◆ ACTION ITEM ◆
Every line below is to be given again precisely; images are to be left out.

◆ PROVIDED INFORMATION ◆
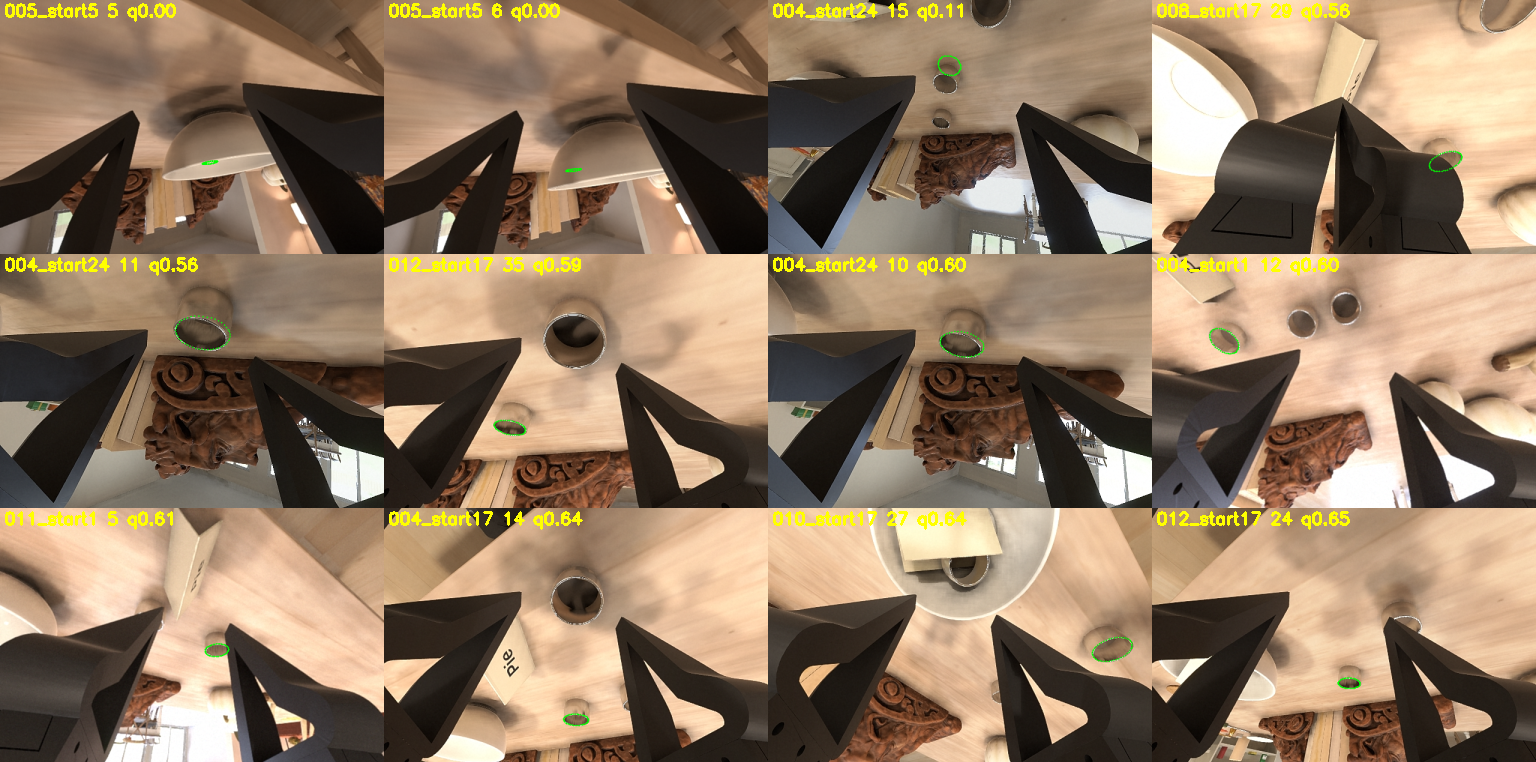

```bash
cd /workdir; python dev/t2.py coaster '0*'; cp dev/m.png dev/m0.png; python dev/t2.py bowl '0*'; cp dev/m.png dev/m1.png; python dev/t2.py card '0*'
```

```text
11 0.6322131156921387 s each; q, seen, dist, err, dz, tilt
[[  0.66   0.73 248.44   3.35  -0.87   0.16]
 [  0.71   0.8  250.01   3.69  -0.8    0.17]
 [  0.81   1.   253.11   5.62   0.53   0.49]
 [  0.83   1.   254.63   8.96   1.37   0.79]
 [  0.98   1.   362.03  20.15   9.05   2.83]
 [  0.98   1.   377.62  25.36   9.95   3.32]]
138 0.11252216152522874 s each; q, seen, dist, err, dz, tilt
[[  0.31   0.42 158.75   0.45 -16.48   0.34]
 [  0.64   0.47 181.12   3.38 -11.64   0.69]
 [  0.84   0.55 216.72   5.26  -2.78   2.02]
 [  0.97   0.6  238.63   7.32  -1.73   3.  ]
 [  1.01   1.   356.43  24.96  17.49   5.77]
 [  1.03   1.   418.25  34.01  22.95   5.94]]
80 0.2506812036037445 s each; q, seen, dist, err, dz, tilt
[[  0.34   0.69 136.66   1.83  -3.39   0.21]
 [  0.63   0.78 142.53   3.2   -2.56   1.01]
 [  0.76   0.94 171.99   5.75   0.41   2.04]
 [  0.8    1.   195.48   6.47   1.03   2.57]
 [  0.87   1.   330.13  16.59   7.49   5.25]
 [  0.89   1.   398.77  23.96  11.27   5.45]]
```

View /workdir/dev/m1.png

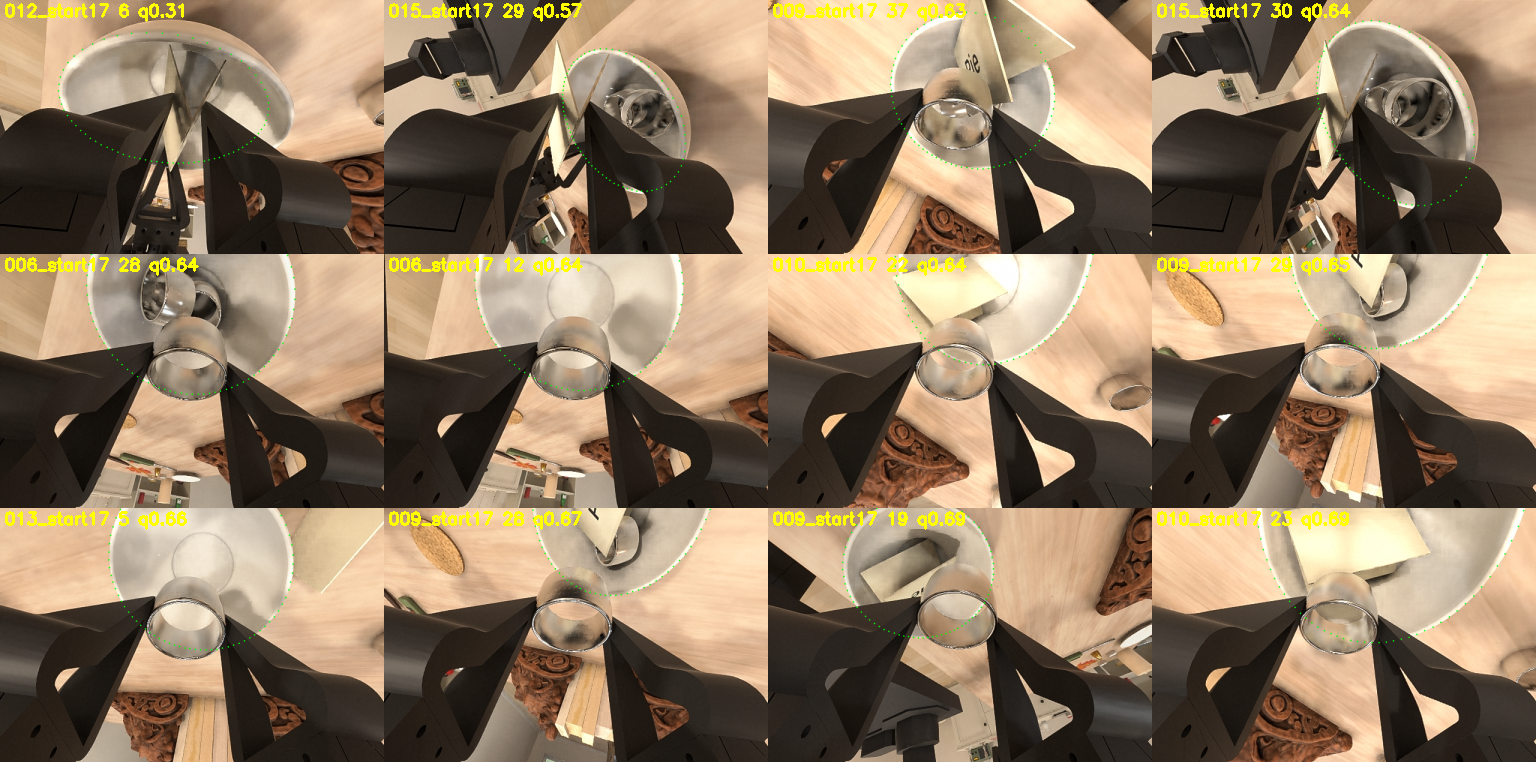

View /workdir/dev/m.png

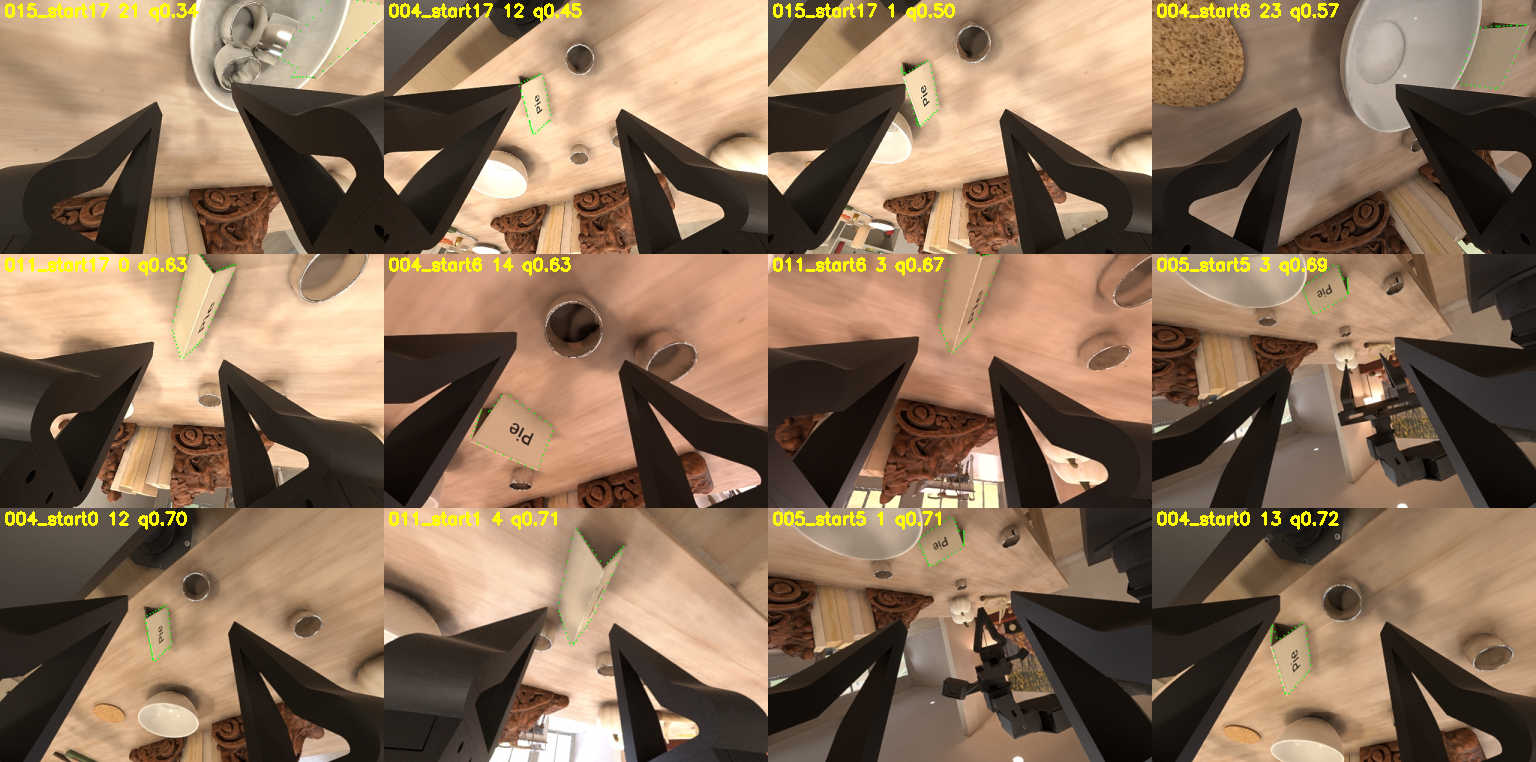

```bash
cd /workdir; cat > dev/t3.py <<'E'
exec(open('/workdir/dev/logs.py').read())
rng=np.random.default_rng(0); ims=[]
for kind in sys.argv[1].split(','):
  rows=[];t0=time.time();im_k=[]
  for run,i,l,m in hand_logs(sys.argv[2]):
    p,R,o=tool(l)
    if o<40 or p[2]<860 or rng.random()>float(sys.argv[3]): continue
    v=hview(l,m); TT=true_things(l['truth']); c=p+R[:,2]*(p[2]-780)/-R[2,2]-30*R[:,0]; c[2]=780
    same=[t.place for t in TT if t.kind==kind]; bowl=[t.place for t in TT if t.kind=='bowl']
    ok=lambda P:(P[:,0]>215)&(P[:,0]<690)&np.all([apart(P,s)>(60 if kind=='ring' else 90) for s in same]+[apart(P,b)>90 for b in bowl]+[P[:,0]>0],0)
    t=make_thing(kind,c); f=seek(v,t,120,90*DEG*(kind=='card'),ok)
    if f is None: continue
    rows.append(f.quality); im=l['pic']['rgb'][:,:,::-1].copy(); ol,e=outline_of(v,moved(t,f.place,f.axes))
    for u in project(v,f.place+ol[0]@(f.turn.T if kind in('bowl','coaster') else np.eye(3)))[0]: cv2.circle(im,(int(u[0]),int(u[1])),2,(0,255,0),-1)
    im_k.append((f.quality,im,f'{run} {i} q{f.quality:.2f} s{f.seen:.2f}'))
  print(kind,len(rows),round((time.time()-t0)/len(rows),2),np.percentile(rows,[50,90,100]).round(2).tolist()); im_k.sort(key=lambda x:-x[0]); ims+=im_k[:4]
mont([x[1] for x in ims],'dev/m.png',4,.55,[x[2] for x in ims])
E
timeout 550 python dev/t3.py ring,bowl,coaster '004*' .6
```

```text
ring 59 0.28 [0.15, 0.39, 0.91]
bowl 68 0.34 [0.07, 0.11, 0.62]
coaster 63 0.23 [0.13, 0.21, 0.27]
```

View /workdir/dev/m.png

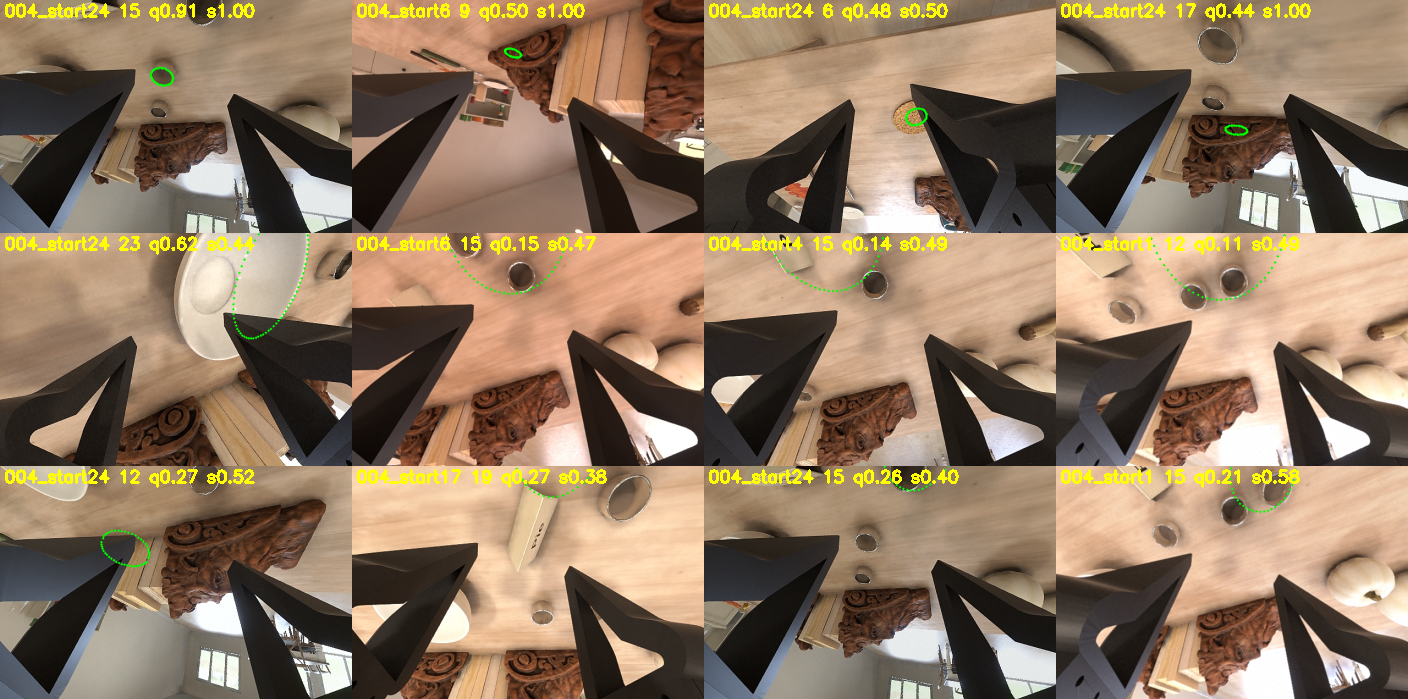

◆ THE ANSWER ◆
```bash
cd /workdir; python dev/t2.py coaster '0*'; cp dev/m.png dev/m0.png; python dev/t2.py bowl '0*'; cp dev/m.png dev/m1.png; python dev/t2.py card '0*'
```

```text
11 0.6322131156921387 s each; q, seen, dist, err, dz, tilt
[[  0.66   0.73 248.44   3.35  -0.87   0.16]
 [  0.71   0.8  250.01   3.69  -0.8    0.17]
 [  0.81   1.   253.11   5.62   0.53   0.49]
 [  0.83   1.   254.63   8.96   1.37   0.79]
 [  0.98   1.   362.03  20.15   9.05   2.83]
 [  0.98   1.   377.62  25.36   9.95   3.32]]
138 0.11252216152522874 s each; q, seen, dist, err, dz, tilt
[[  0.31   0.42 158.75   0.45 -16.48   0.34]
 [  0.64   0.47 181.12   3.38 -11.64   0.69]
 [  0.84   0.55 216.72   5.26  -2.78   2.02]
 [  0.97   0.6  238.63   7.32  -1.73   3.  ]
 [  1.01   1.   356.43  24.96  17.49   5.77]
 [  1.03   1.   418.25  34.01  22.95   5.94]]
80 0.2506812036037445 s each; q, seen, dist, err, dz, tilt
[[  0.34   0.69 136.66   1.83  -3.39   0.21]
 [  0.63   0.78 142.53   3.2   -2.56   1.01]
 [  0.76   0.94 171.99   5.75   0.41   2.04]
 [  0.8    1.   195.48   6.47   1.03   2.57]
 [  0.87   1.   330.13  16.59   7.49   5.25]
 [  0.89   1.   398.77  23.96  11.27   5.45]]
```

View /workdir/dev/m1.png


View /workdir/dev/m.png


```bash
cd /workdir; cat > dev/t3.py <<'E'
exec(open('/workdir/dev/logs.py').read())
rng=np.random.default_rng(0); ims=[]
for kind in sys.argv[1].split(','):
  rows=[];t0=time.time();im_k=[]
  for run,i,l,m in hand_logs(sys.argv[2]):
    p,R,o=tool(l)
    if o<40 or p[2]<860 or rng.random()>float(sys.argv[3]): continue
    v=hview(l,m); TT=true_things(l['truth']); c=p+R[:,2]*(p[2]-780)/-R[2,2]-30*R[:,0]; c[2]=780
    same=[t.place for t in TT if t.kind==kind]; bowl=[t.place for t in TT if t.kind=='bowl']
    ok=lambda P:(P[:,0]>215)&(P[:,0]<690)&np.all([apart(P,s)>(60 if kind=='ring' else 90) for s in same]+[apart(P,b)>90 for b in bowl]+[P[:,0]>0],0)
    t=make_thing(kind,c); f=seek(v,t,120,90*DEG*(kind=='card'),ok)
    if f is None: continue
    rows.append(f.quality); im=l['pic']['rgb'][:,:,::-1].copy(); ol,e=outline_of(v,moved(t,f.place,f.axes))
    for u in project(v,f.place+ol[0]@(f.turn.T if kind in('bowl','coaster') else np.eye(3)))[0]: cv2.circle(im,(int(u[0]),int(u[1])),2,(0,255,0),-1)
    im_k.append((f.quality,im,f'{run} {i} q{f.quality:.2f} s{f.seen:.2f}'))
  print(kind,len(rows),round((time.time()-t0)/len(rows),2),np.percentile(rows,[50,90,100]).round(2).tolist()); im_k.sort(key=lambda x:-x[0]); ims+=im_k[:4]
mont([x[1] for x in ims],'dev/m.png',4,.55,[x[2] for x in ims])
E
timeout 550 python dev/t3.py ring,bowl,coaster '004*' .6
```

```text
ring 59 0.28 [0.15, 0.39, 0.91]
bowl 68 0.34 [0.07, 0.11, 0.62]
coaster 63 0.23 [0.13, 0.21, 0.27]
```

View /workdir/dev/m.png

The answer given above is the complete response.